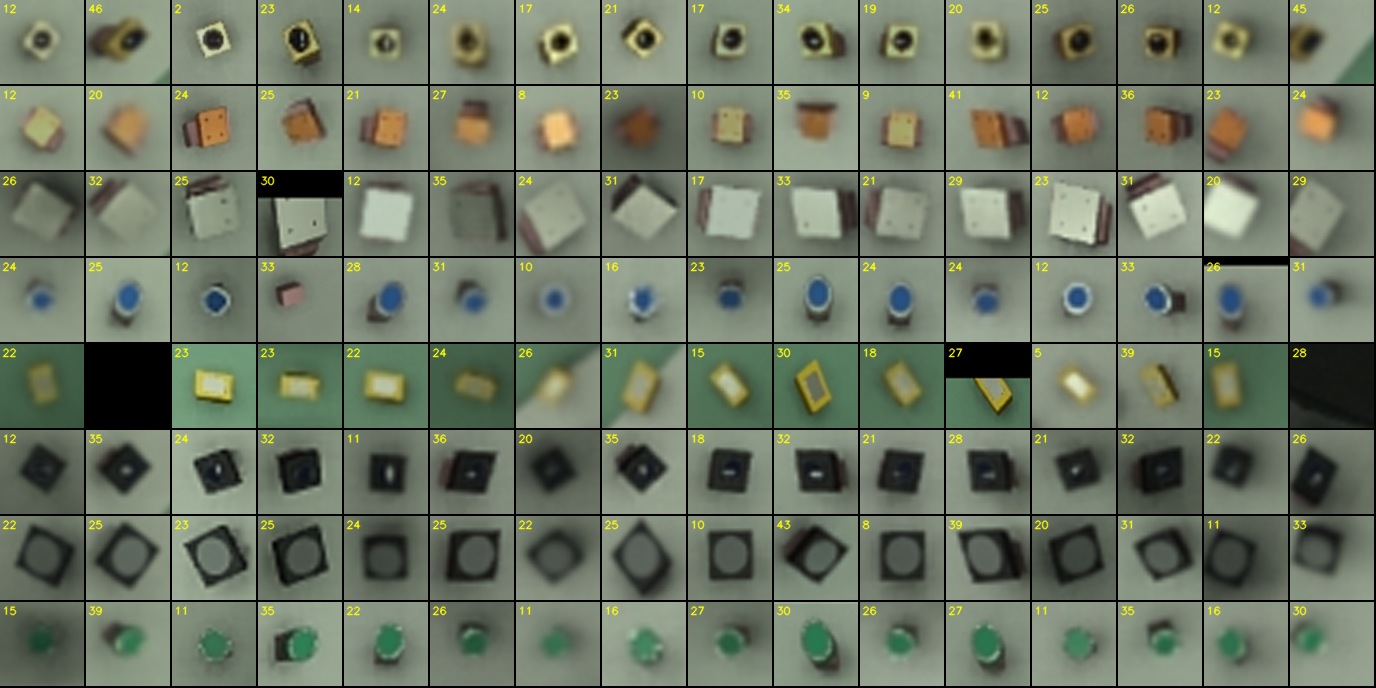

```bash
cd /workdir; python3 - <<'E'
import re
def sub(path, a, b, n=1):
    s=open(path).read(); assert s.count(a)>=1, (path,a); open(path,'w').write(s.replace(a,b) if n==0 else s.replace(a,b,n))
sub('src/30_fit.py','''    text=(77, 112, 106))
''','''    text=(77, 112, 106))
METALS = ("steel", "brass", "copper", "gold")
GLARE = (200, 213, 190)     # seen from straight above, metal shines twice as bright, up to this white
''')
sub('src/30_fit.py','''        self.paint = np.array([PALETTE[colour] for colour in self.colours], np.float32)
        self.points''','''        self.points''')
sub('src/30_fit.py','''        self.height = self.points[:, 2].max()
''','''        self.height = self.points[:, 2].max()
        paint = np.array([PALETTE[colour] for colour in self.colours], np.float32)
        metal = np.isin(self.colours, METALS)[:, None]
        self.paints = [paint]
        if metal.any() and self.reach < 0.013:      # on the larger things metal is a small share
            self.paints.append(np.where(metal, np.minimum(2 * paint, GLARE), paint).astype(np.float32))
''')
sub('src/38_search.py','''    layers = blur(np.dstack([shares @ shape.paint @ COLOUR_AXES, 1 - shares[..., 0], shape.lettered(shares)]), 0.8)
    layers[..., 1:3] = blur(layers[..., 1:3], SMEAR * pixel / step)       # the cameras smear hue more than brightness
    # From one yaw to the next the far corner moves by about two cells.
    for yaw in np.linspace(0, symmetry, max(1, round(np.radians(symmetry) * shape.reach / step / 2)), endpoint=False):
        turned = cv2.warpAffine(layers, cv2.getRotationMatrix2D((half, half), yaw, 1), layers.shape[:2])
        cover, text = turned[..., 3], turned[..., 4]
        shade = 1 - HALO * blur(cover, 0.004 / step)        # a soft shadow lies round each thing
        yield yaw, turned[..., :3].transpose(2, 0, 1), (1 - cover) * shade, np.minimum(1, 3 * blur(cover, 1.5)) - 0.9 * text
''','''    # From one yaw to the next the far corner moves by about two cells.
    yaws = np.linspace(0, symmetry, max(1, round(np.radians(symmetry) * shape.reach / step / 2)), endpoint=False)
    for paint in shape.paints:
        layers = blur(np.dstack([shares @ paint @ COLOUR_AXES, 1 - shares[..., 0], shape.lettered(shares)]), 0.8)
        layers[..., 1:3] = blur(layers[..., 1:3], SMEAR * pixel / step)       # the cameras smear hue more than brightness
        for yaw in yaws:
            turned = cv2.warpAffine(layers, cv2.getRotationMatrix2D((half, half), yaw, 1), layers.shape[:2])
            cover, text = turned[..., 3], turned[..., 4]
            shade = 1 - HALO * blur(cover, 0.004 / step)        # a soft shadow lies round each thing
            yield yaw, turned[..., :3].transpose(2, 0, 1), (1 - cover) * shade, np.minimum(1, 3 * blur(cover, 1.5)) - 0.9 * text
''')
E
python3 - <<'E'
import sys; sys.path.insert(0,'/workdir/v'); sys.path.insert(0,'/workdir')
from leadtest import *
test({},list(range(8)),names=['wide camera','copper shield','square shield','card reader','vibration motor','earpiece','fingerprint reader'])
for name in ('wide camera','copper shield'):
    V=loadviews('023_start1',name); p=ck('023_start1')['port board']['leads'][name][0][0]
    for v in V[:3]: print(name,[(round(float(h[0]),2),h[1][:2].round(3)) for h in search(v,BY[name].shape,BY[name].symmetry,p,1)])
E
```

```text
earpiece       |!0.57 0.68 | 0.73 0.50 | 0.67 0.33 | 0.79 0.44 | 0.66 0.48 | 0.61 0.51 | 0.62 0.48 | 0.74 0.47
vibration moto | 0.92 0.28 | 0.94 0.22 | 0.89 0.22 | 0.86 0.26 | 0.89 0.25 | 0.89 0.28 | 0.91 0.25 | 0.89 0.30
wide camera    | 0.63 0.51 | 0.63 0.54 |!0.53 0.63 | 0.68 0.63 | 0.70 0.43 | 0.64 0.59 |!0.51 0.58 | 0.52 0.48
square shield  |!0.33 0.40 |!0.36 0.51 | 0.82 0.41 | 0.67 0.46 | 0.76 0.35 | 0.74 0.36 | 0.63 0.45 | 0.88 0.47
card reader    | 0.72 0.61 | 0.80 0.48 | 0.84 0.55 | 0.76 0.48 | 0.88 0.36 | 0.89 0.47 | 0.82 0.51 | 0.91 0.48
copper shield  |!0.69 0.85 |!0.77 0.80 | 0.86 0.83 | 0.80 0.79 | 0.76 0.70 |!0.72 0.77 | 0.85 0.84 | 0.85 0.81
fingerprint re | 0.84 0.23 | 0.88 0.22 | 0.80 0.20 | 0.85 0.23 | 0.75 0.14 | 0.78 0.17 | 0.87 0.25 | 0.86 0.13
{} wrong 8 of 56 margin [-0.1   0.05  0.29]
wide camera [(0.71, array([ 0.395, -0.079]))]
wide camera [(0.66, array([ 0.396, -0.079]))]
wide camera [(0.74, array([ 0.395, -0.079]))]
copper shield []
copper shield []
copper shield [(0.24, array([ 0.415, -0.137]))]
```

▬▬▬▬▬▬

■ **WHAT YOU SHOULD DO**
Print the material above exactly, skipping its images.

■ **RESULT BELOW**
```bash
cd /workdir; python3 - <<'E'
import re
def sub(path, a, b, n=1):
    s=open(path).read(); assert s.count(a)>=1, (path,a); open(path,'w').write(s.replace(a,b) if n==0 else s.replace(a,b,n))
sub('src/30_fit.py','''    text=(77, 112, 106))
''','''    text=(77, 112, 106))
METALS = ("steel", "brass", "copper", "gold")
GLARE = (200, 213, 190)     # seen from straight above, metal shines twice as bright, up to this white
''')
sub('src/30_fit.py','''        self.paint = np.array([PALETTE[colour] for colour in self.colours], np.float32)
        self.points''','''        self.points''')
sub('src/30_fit.py','''        self.height = self.points[:, 2].max()
''','''        self.height = self.points[:, 2].max()
        paint = np.array([PALETTE[colour] for colour in self.colours], np.float32)
        metal = np.isin(self.colours, METALS)[:, None]
        self.paints = [paint]
        if metal.any() and self.reach < 0.013:      # on the larger things metal is a small share
            self.paints.append(np.where(metal, np.minimum(2 * paint, GLARE), paint).astype(np.float32))
''')
sub('src/38_search.py','''    layers = blur(np.dstack([shares @ shape.paint @ COLOUR_AXES, 1 - shares[..., 0], shape.lettered(shares)]), 0.8)
    layers[..., 1:3] = blur(layers[..., 1:3], SMEAR * pixel / step)       # the cameras smear hue more than brightness
    # From one yaw to the next the far corner moves by about two cells.
    for yaw in np.linspace(0, symmetry, max(1, round(np.radians(symmetry) * shape.reach / step / 2)), endpoint=False):
        turned = cv2.warpAffine(layers, cv2.getRotationMatrix2D((half, half), yaw, 1), layers.shape[:2])
        cover, text = turned[..., 3], turned[..., 4]
        shade = 1 - HALO * blur(cover, 0.004 / step)        # a soft shadow lies round each thing
        yield yaw, turned[..., :3].transpose(2, 0, 1), (1 - cover) * shade, np.minimum(1, 3 * blur(cover, 1.5)) - 0.9 * text
''','''    # From one yaw to the next the far corner moves by about two cells.
    yaws = np.linspace(0, symmetry, max(1, round(np.radians(symmetry) * shape.reach / step / 2)), endpoint=False)
    for paint in shape.paints:
        layers = blur(np.dstack([shares @ paint @ COLOUR_AXES, 1 - shares[..., 0], shape.lettered(shares)]), 0.8)
        layers[..., 1:3] = blur(layers[..., 1:3], SMEAR * pixel / step)       # the cameras smear hue more than brightness
        for yaw in yaws:
            turned = cv2.warpAffine(layers, cv2.getRotationMatrix2D((half, half), yaw, 1), layers.shape[:2])
            cover, text = turned[..., 3], turned[..., 4]
            shade = 1 - HALO * blur(cover, 0.004 / step)        # a soft shadow lies round each thing
            yield yaw, turned[..., :3].transpose(2, 0, 1), (1 - cover) * shade, np.minimum(1, 3 * blur(cover, 1.5)) - 0.9 * text
''')
E
python3 - <<'E'
import sys; sys.path.insert(0,'/workdir/v'); sys.path.insert(0,'/workdir')
from leadtest import *
test({},list(range(8)),names=['wide camera','copper shield','square shield','card reader','vibration motor','earpiece','fingerprint reader'])
for name in ('wide camera','copper shield'):
    V=loadviews('023_start1',name); p=ck('023_start1')['port board']['leads'][name][0][0]
    for v in V[:3]: print(name,[(round(float(h[0]),2),h[1][:2].round(3)) for h in search(v,BY[name].shape,BY[name].symmetry,p,1)])
E
```

```text
earpiece       |!0.57 0.68 | 0.73 0.50 | 0.67 0.33 | 0.79 0.44 | 0.66 0.48 | 0.61 0.51 | 0.62 0.48 | 0.74 0.47
vibration moto | 0.92 0.28 | 0.94 0.22 | 0.89 0.22 | 0.86 0.26 | 0.89 0.25 | 0.89 0.28 | 0.91 0.25 | 0.89 0.30
wide camera    | 0.63 0.51 | 0.63 0.54 |!0.53 0.63 | 0.68 0.63 | 0.70 0.43 | 0.64 0.59 |!0.51 0.58 | 0.52 0.48
square shield  |!0.33 0.40 |!0.36 0.51 | 0.82 0.41 | 0.67 0.46 | 0.76 0.35 | 0.74 0.36 | 0.63 0.45 | 0.88 0.47
card reader    | 0.72 0.61 | 0.80 0.48 | 0.84 0.55 | 0.76 0.48 | 0.88 0.36 | 0.89 0.47 | 0.82 0.51 | 0.91 0.48
copper shield  |!0.69 0.85 |!0.77 0.80 | 0.86 0.83 | 0.80 0.79 | 0.76 0.70 |!0.72 0.77 | 0.85 0.84 | 0.85 0.81
fingerprint re | 0.84 0.23 | 0.88 0.22 | 0.80 0.20 | 0.85 0.23 | 0.75 0.14 | 0.78 0.17 | 0.87 0.25 | 0.86 0.13
{} wrong 8 of 56 margin [-0.1   0.05  0.29]
wide camera [(0.71, array([ 0.395, -0.079]))]
wide camera [(0.66, array([ 0.396, -0.079]))]
wide camera [(0.74, array([ 0.395, -0.079]))]
copper shield []
copper shield []
copper shield [(0.24, array([ 0.415, -0.137]))]
```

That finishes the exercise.